The element of big corporations and media manipulation is presented as an aside. But even when it’s an ostensibly positive force, DevTech is marked out as a lobby group of dubious ethics through the shameless lengths it goes to to get the law changed; no wonder Helen never feels quite right about their propaganda machine.

It’s later revealed that DevTech is initiating false flag attacks as a means to further the agenda of one of its founders. As such, the potential of the hypnosis ray as a means of instilling mass-obedience might have been put to more interesting effect than it is. Continuing the corporate theme, Violet observes that Evelyn will probably only serve a fraction of her sentence, being rich, which no one attempts to deny. It’s an implicit slap in the face of the presumed objectivist position, and a small dose of present-day cynicism intruding on Bird’s idealised world.

Bird continues to display a dizzying mastery of the action sequence, even if some of the actual plot material – such as out-of-control vehicles, at the start, middle and end – isn’t that incredible. More impressive is anything involving Jack-Jack’s powers, where the gasps and guffaws are often interchangeable, or the fight between Voyd and Violet, one creating voids and the other anticipating her reappearance. There’s a confrontation between Helen and “Screenslaver” that unfolds in surprisingly creepy fashion as she first searches his lair.

And anything involving the league of hypnotised Supers is both amusing and fulfilling the potential of a Pixar movie about superheroes, if occasionally reminiscent of Mystery Men; Reflux, throwing up hot lava, can’t help but recall Paul Reuben’s stinky Spleen. Then there’s Screech, who seems vaguely based on Nite Owl in Watchmen, while He-Lectrix suggests Matthew Goode’s Adrian Veidt (there’s also been discussion both of how Voyd fits as a LGBT character and one also possibly inspired by Kristin Stewart).

By far the best confrontation in the movie, however, is Jack-Jack versus a vicious raccoon, which comes across as if Blue Sky abruptly took over the reins for a single sequence. Inevitably, I ended up feeling sorry for the racoon (it’s heartening, at least, to see how much the poster designers took to the wee trash panda).

Bao, the short film that accompanied Incredibles 2, did nothing for me at all, so much so, I was sent searching for a synopsis after the fact. Now, having been duly dunked in sickly swathes of sentiment, I wish it was more like Little Otik, as I first assumed (predictably, the media have turned a failure to engage with the material as a finger-pointing exercise in cultural insensitivity).

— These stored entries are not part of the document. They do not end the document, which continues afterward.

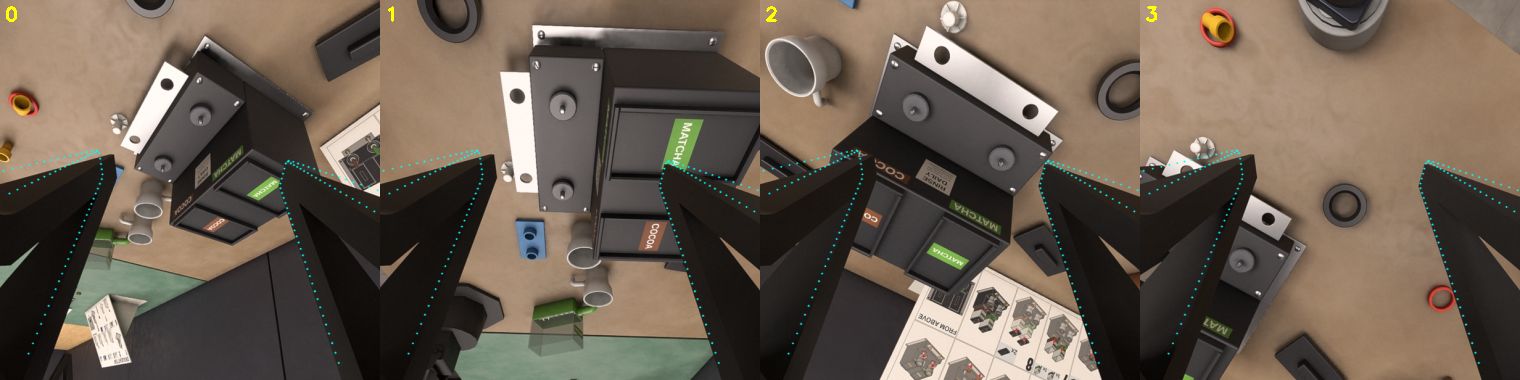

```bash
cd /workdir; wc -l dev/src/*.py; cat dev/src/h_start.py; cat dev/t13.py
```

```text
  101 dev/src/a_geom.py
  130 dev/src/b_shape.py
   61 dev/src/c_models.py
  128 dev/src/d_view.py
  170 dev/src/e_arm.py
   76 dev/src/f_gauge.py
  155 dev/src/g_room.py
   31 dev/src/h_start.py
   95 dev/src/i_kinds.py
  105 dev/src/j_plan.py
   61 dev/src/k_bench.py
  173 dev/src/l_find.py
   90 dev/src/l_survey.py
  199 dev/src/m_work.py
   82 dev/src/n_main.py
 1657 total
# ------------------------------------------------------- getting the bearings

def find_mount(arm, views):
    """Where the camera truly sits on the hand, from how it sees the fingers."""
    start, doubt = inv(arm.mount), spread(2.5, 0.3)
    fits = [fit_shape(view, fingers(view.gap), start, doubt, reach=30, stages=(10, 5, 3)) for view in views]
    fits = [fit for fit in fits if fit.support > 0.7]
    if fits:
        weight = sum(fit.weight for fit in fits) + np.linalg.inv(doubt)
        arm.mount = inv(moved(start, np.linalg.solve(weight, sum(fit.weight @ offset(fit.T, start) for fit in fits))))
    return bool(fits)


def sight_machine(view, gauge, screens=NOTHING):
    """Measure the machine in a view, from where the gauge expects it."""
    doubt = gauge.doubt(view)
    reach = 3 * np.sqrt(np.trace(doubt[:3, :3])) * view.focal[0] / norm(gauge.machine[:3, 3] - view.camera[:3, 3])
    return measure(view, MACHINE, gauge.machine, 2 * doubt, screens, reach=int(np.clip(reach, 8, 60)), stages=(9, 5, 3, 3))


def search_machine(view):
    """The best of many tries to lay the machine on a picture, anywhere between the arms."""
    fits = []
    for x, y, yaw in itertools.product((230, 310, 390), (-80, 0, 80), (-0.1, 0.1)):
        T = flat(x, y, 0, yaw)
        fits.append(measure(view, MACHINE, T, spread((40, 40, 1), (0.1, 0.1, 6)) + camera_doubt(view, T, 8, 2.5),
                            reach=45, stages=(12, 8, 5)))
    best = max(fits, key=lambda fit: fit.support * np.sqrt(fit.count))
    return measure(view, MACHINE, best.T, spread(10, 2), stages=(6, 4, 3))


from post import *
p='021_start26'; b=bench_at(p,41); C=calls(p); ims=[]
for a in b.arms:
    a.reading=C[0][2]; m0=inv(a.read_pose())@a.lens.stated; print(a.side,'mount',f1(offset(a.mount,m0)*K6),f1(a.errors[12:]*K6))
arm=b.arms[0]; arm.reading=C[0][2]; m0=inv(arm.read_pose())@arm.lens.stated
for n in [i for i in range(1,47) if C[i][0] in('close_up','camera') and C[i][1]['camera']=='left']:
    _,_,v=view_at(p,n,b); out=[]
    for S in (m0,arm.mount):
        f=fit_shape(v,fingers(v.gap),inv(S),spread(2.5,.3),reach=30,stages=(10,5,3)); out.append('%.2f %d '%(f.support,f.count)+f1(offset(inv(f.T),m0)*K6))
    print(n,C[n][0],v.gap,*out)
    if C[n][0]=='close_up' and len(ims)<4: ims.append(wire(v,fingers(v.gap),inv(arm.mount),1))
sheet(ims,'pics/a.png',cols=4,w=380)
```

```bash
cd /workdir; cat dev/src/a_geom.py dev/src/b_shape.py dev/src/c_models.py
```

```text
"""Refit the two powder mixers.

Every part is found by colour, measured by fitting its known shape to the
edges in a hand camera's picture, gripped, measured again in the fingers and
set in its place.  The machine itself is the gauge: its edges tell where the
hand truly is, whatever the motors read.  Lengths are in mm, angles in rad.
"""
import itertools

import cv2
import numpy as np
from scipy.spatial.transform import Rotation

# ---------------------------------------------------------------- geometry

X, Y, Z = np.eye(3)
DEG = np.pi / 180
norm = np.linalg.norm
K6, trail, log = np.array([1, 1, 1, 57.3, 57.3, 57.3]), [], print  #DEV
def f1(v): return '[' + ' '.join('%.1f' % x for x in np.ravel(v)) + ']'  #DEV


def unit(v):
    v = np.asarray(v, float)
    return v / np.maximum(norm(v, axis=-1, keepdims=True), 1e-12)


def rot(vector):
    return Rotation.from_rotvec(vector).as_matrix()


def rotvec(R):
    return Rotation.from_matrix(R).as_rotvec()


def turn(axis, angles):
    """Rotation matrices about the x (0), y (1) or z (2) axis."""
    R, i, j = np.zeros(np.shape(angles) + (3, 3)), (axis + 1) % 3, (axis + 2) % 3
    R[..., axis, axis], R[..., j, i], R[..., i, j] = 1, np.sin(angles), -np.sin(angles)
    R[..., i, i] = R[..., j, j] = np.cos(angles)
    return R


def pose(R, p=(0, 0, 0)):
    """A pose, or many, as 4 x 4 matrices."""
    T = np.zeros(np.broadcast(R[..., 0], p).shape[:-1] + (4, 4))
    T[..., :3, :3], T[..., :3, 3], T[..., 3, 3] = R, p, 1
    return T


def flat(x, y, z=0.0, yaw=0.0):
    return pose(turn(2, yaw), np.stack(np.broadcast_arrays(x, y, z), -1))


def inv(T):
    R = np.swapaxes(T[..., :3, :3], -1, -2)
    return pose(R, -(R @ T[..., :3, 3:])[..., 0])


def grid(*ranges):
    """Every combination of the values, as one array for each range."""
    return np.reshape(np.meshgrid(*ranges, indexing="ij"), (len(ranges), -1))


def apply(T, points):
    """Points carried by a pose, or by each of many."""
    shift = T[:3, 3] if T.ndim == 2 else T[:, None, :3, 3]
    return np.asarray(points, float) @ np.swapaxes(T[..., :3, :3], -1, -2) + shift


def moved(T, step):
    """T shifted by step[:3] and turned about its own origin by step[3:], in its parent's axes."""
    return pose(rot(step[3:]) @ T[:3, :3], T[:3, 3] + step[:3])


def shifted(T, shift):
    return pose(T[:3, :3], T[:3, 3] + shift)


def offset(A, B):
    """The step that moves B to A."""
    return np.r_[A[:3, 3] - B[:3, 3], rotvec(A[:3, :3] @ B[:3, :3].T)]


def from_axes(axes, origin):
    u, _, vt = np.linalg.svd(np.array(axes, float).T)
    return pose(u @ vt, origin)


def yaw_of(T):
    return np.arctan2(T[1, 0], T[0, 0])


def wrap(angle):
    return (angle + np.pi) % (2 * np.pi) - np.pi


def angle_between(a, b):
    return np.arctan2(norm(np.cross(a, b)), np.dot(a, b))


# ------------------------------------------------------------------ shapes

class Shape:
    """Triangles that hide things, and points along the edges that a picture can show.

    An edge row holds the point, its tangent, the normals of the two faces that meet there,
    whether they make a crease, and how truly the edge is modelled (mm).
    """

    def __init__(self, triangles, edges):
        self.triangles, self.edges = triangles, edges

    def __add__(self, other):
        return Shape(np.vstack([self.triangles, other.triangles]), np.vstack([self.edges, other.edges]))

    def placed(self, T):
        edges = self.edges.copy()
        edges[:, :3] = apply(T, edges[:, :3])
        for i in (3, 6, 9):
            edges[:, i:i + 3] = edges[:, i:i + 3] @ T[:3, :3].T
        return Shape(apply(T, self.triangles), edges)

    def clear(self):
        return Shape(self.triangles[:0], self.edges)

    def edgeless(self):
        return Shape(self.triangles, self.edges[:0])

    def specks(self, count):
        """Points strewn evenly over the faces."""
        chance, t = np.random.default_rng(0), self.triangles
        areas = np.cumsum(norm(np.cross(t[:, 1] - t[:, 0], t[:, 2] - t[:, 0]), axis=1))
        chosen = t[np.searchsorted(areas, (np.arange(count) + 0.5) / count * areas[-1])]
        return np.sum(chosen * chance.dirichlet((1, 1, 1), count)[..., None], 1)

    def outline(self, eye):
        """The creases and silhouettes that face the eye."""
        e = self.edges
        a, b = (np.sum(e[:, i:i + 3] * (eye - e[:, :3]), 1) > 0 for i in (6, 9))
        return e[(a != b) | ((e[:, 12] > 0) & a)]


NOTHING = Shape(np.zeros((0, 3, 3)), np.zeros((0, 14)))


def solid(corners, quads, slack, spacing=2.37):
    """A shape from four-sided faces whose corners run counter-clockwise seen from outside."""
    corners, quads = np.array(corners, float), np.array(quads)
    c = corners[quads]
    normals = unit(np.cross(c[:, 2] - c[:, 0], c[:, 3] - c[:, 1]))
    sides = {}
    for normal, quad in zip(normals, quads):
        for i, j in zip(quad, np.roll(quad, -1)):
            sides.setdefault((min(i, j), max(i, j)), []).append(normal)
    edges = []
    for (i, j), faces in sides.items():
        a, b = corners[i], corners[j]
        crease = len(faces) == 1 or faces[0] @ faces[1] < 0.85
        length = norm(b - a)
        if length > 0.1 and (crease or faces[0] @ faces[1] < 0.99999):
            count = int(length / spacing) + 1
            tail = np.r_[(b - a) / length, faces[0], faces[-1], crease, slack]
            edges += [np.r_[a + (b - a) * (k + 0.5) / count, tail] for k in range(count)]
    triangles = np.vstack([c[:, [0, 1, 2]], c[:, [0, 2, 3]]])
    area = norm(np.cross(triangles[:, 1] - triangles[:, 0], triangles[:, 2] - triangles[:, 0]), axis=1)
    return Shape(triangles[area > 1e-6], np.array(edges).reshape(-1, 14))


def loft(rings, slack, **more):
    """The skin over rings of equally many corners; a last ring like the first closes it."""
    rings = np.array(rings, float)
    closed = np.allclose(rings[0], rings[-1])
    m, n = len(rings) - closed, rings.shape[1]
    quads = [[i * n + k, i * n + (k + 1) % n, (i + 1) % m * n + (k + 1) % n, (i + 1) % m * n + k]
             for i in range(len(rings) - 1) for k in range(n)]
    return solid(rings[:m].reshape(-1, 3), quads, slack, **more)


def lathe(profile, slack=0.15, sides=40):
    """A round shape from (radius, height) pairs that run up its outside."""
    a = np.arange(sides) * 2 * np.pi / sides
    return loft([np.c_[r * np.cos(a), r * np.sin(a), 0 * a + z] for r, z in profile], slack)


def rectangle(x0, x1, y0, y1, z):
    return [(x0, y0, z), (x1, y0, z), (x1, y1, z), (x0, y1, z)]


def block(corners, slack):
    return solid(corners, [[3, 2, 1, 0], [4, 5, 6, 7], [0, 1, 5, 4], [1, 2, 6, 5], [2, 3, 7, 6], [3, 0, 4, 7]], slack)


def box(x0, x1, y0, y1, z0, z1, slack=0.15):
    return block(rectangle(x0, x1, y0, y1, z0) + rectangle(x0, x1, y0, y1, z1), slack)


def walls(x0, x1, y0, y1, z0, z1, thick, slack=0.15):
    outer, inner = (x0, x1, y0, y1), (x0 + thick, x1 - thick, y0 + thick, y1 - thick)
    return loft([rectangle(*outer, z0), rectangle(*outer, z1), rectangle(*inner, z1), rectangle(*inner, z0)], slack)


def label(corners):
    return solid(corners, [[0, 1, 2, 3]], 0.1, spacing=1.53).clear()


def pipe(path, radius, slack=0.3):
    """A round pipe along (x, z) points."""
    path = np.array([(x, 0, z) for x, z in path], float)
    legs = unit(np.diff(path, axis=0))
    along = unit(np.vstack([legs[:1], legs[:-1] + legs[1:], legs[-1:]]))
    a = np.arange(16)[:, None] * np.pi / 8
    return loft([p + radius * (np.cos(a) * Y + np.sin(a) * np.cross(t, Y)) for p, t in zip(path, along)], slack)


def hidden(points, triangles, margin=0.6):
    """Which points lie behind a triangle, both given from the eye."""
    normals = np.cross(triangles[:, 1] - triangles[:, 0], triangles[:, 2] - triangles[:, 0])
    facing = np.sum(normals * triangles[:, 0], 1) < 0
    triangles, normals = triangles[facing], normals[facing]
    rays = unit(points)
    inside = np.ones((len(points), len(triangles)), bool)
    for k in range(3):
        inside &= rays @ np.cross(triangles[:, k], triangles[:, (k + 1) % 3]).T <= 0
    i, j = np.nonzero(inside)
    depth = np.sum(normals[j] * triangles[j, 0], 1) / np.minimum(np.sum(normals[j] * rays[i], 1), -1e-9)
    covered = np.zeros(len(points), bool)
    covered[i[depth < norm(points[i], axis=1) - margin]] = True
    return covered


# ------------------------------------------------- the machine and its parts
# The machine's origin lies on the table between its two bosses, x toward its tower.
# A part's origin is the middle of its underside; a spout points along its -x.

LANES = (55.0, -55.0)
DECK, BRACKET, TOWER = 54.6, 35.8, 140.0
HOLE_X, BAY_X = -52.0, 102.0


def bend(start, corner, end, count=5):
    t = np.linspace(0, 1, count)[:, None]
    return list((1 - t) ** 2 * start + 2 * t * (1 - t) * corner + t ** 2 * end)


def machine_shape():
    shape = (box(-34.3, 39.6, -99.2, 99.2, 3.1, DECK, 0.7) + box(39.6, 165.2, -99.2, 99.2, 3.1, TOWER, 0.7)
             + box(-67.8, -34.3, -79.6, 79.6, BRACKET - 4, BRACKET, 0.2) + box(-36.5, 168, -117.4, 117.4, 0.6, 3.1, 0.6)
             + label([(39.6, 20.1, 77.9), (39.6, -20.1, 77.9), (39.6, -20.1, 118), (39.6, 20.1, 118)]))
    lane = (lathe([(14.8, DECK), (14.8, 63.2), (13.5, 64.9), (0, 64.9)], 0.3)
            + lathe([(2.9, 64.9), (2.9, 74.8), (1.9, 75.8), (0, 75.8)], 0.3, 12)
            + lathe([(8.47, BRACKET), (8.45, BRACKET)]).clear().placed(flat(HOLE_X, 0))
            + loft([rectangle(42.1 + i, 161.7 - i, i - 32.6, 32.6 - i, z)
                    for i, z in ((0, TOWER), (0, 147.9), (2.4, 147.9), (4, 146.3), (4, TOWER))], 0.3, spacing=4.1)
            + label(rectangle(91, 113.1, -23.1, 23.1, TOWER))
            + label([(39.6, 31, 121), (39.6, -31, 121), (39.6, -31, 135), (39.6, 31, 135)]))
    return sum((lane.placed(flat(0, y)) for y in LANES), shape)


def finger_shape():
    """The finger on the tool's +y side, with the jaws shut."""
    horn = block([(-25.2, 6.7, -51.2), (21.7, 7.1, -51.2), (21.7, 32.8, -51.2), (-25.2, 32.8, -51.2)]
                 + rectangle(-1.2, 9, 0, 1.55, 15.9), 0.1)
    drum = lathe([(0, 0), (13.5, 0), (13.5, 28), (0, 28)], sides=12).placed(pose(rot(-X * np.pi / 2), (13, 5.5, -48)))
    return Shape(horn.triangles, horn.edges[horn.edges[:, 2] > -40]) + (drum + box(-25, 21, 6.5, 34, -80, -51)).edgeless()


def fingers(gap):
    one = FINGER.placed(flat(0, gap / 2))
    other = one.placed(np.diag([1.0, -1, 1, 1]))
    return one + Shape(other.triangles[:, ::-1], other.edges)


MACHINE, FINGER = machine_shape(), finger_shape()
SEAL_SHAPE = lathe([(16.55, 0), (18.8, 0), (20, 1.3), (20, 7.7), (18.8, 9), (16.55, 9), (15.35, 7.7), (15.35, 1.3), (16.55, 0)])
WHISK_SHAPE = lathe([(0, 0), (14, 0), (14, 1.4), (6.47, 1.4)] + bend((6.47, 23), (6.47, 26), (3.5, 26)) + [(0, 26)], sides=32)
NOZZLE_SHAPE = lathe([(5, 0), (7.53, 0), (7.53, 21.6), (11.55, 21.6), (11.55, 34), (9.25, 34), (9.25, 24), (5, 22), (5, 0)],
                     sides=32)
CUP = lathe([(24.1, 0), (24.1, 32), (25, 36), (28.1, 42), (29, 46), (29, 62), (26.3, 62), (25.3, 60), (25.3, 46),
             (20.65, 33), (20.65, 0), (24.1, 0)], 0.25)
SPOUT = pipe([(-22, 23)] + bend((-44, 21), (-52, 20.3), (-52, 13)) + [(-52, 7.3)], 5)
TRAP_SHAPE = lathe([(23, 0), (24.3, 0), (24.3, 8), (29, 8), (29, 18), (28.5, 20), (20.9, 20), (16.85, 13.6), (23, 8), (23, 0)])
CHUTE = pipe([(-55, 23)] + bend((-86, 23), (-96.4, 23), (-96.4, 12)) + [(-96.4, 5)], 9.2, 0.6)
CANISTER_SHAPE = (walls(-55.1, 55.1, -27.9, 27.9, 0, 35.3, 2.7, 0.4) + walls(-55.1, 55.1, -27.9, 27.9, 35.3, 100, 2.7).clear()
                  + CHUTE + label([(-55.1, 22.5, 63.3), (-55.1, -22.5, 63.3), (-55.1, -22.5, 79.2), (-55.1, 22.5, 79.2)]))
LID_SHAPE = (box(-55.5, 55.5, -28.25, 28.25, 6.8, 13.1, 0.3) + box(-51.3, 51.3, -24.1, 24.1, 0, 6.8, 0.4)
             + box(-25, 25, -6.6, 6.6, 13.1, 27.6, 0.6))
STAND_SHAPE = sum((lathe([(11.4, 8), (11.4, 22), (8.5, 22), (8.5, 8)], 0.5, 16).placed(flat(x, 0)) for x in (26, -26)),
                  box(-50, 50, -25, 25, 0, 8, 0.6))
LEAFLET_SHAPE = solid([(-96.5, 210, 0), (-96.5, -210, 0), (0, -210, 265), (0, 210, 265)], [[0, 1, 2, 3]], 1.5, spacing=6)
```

Incredibles 2, then, continues the trend of Pixars this decade, that of less tidily constructed, somewhat derivative reinventions of the movies they were producing the decade before. Which is not to say it’s a disappointment – far from it – but that they’re still going to have to pull something out of a post-Lasseter-era hat to rediscover their full creative potential. Perhaps subscribing to a take-no-prisoners, objectivist policy in a quest of unparalleled product? Perhaps not.